The safety of induced pluripotent stem cells (iPSCs) haws been debated in several studies and publications. Original studies of the genetic differences between the cellular sources of iPSCs and the iPSCs derived from them tended to show a whole gaggle of new mutations that seemed to not appear in the original cells. Therefore, several commentators warned about the “dark side of pluripotency.”. However, other studies that utilized higher-resolution techniques showers that many of these mutations that occurred in iPSCs did exist in the original cells before their reprogramming, but that these mutations occurred at low frequencies, but became amplified during the culturing of reprogrammed cells.
One feature that has received less attention in these discussions of the safety of iPSC derivation is that the method by which iPSCs are made has distinct consequences for the stem cells that are made. Typically, methods that utilize gene vectors that do not integrate into the genomes of the host cells are inherently safer than those vectors that do integrate. PiggyBac transposon vectors integrate, but self-excise soon after their integration, and, therefore, do not leave a trace or their previous integration. Minicircles also do not integrate and tend to produce safer iPSCs. For this reason, this present paper is of interest to us.
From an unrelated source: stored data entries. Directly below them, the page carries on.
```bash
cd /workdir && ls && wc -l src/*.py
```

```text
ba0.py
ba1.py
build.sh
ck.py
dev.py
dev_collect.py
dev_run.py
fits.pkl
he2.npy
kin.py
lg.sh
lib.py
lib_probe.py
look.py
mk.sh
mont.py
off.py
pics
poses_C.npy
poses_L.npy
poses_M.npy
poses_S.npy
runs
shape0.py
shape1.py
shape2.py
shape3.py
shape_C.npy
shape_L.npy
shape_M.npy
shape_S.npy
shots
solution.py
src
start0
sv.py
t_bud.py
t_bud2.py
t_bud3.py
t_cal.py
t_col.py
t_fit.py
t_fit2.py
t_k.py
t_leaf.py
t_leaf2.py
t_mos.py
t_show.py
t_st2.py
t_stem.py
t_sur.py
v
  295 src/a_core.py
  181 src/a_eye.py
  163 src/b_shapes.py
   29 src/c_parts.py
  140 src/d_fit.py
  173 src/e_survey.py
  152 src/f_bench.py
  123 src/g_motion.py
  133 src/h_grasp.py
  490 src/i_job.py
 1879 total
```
Franklin West and his colleagues at the University of Georgia have made chicken iPSCs using minicircles to reprogram adult cells. West was interested in using iPSCs to make recombinant chickens, since chickens are a rather primary food source and major component of economic development in several countries. Making transgenic or recombinant chickens by means of stem cell technology makes it possible to make animals with improved meat and egg production or disease resistance.
To this end, West and his group made chicken (c) iPSCs from skin fibroblast cells by means of a nonviral minicircle reprogramming method. This resulted in ciPSCs that showed excellent stem cell appearance and expressed key stem cell marker genes (alkaline phosphatase, POU5F1, SOX2, NANOG, and SSEA-1). These cells also showed very rapid growth in culture and expressed high levels of the enzyme telomerase, which is an enzyme that is vital for the maintenance of chromosomes.
When West and his research group transplanted late-passage ciPSCs into stage X chicken embryos, the cIPSCs successfully integrated into the growing embryo and contributed to tissues derived from all three primary germ layers (ectoderm, mesoderm, and endoderm). These ciPSCs also contributed to the gonads, which means that the ciPSCs could make gametes that could contribute to the production of a new generation of chicken.
These ciPSCs provide an exciting new tool to create transgenic chickens and has broad and exciting implications for agricultural and transgenic animal fields at large. However, it also demonstrates that iPSCs can be safely produced and used for agricultural purposes. This means that if non-integration-based or non-viral-based techniques are used to make iPSCs it should be possible to make them safely for therapeutic purposes also.